Мне показалось, что он с трудом удержался от слов «Урок окончен, можете быть свободны».
– Ну все, наверное. Что знал – рассказал. Артефакты для наблюдения за прогрессом учеников и управления их присутствием на тренировках должны принести в ваши комнаты. Пойдемте, я вам их покажу.
– Одну минуту, – попросил Митрич. – А вы можете собрать их завтра на еще одну встречу с нами? Которая будет уже без посторонних? Мне бы не хотелось притаскивать их туда силком.
Педагог задумался.
– Один раз, наверное, смогу. Но я не буду этого делать постоянно. У вас будет только одна попытка. Или вы как-то убедите их тренироваться с вами, или вам придется, как вы сказали, «таскать их силком». Куда приводить?

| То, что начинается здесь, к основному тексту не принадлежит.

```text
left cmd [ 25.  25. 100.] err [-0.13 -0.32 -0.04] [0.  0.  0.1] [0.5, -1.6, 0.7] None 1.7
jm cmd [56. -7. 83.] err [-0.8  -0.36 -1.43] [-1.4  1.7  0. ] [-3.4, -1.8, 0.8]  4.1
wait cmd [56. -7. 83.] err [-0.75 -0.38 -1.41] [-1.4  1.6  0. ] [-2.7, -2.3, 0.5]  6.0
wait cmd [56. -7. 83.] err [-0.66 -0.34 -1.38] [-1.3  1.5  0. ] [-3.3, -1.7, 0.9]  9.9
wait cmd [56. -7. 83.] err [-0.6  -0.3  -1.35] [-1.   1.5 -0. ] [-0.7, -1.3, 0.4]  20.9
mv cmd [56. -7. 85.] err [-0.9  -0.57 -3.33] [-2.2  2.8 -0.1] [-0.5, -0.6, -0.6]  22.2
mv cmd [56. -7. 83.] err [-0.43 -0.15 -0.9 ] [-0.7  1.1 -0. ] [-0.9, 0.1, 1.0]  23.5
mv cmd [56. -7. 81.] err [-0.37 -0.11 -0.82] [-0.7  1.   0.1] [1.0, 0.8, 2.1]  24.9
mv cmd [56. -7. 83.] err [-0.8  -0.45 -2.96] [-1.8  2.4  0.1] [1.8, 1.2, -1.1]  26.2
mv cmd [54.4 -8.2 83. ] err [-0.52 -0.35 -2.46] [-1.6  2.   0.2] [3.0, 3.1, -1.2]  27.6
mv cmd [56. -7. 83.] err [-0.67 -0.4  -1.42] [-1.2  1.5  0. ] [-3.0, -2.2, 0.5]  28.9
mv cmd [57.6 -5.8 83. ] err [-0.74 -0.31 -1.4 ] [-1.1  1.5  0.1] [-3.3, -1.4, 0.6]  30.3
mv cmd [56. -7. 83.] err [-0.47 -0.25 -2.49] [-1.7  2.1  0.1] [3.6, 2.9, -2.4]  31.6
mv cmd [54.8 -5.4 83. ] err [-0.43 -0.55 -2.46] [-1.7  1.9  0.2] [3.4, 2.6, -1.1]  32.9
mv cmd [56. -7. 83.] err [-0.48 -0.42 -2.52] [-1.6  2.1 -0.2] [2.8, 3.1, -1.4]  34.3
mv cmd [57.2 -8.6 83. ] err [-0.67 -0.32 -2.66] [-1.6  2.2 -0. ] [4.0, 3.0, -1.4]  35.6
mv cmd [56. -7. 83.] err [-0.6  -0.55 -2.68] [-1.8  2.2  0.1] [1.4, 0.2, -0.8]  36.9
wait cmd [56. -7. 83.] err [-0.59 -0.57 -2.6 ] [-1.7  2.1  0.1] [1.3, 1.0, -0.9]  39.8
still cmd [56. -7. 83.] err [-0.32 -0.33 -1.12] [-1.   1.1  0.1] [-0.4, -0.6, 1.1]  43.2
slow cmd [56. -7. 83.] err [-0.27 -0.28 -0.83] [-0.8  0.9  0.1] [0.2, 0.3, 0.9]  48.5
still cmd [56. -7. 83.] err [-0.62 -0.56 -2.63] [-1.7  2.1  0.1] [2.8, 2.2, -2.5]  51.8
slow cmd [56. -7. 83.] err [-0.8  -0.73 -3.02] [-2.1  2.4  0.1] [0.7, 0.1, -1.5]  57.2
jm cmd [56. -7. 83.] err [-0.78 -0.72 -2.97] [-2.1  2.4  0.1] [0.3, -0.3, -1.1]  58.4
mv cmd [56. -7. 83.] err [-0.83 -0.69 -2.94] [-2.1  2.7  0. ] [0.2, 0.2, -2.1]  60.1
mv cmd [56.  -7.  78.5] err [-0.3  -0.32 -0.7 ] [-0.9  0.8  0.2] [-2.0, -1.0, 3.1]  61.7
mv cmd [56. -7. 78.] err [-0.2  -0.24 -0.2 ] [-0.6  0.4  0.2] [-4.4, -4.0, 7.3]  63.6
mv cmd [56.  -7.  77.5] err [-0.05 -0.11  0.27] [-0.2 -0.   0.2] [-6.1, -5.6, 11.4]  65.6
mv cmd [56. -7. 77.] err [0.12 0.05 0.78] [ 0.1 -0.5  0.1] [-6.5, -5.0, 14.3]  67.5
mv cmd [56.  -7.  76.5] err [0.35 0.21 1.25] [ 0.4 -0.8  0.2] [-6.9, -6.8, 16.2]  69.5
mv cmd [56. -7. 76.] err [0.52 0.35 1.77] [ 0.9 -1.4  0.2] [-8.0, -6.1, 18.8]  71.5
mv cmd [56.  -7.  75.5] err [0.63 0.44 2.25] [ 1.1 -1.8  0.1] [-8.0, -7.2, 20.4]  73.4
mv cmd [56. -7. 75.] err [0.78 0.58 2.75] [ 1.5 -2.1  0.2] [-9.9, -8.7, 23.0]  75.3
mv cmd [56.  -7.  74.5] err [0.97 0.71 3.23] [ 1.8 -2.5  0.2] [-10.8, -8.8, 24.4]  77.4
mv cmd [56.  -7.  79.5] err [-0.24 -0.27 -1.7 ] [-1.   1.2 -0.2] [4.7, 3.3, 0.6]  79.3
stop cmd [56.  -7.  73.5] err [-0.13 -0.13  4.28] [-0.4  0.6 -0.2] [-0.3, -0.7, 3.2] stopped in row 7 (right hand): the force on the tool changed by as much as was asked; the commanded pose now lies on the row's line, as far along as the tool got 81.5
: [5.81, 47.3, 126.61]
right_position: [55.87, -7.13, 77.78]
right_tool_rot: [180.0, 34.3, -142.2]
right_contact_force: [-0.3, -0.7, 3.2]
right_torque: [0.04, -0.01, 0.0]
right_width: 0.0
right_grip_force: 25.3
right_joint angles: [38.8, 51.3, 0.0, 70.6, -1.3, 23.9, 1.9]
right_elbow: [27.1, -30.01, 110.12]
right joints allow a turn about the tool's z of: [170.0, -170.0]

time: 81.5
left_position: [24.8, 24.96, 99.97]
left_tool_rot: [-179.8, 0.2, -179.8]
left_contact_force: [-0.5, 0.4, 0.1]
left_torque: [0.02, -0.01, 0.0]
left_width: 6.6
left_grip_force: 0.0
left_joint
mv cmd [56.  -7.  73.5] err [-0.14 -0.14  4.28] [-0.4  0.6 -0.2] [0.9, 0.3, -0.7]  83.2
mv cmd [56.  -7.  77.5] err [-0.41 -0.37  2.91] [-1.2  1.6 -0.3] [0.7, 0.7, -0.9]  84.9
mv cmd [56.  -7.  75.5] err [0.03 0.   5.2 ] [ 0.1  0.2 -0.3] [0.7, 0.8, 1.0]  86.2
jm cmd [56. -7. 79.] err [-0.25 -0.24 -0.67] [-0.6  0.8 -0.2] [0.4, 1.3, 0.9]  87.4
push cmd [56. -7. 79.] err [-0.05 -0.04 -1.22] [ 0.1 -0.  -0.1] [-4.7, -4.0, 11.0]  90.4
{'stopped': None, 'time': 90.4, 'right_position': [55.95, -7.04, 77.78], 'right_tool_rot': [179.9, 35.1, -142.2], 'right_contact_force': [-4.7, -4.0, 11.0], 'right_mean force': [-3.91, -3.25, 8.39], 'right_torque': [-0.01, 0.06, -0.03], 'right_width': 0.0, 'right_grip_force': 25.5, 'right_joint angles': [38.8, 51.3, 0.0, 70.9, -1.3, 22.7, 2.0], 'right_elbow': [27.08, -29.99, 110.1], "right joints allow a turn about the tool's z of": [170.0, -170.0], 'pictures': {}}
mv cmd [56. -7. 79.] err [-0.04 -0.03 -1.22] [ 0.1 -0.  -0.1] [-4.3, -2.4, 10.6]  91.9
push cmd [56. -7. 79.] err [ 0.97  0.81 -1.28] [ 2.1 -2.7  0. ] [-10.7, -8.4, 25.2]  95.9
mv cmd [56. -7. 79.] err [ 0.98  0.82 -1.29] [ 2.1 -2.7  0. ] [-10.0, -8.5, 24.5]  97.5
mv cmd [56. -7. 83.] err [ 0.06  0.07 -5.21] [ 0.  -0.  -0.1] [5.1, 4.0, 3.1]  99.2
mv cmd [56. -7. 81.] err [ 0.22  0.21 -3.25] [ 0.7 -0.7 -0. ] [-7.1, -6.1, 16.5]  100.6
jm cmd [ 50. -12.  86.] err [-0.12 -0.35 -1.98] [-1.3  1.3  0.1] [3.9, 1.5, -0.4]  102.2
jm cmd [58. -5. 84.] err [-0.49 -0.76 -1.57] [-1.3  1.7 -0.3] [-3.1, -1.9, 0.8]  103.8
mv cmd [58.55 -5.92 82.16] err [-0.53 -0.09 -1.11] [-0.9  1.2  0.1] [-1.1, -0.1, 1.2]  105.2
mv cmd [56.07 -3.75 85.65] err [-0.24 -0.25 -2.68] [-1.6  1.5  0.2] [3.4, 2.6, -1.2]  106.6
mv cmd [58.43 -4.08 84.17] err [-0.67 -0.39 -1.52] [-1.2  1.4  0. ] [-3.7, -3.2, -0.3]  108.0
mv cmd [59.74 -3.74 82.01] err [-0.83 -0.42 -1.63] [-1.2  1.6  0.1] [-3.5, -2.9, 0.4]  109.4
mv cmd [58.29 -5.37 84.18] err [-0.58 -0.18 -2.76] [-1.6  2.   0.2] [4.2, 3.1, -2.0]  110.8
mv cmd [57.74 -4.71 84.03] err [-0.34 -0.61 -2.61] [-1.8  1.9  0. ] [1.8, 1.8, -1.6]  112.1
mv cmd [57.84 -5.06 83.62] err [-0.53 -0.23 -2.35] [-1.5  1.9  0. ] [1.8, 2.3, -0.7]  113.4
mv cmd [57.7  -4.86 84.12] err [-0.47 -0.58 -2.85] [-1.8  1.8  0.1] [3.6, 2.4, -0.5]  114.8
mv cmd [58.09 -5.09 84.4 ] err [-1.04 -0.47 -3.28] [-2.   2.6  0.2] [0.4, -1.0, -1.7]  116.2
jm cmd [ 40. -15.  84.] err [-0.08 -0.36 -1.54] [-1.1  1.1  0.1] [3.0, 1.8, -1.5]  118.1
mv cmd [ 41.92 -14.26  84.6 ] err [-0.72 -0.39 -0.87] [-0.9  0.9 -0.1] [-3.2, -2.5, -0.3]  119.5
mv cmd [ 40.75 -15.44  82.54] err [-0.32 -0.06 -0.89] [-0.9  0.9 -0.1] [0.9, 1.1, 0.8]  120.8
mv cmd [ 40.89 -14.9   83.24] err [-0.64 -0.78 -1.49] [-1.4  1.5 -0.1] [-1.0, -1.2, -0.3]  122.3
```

– Дайте подумать… – Митрич поскреб бритый – в предельном смысле этого слова – затылок. – У вас же наверняка должно быть что-то типа данжа для тренировок?
– На начальные уровни, как я понимаю? Конечно, есть, и не один. С какими мобами вы предпочитаете?
Митрич оскалился в своей многозубой улыбке:
– А давай классику – скелетов и прочую нежить!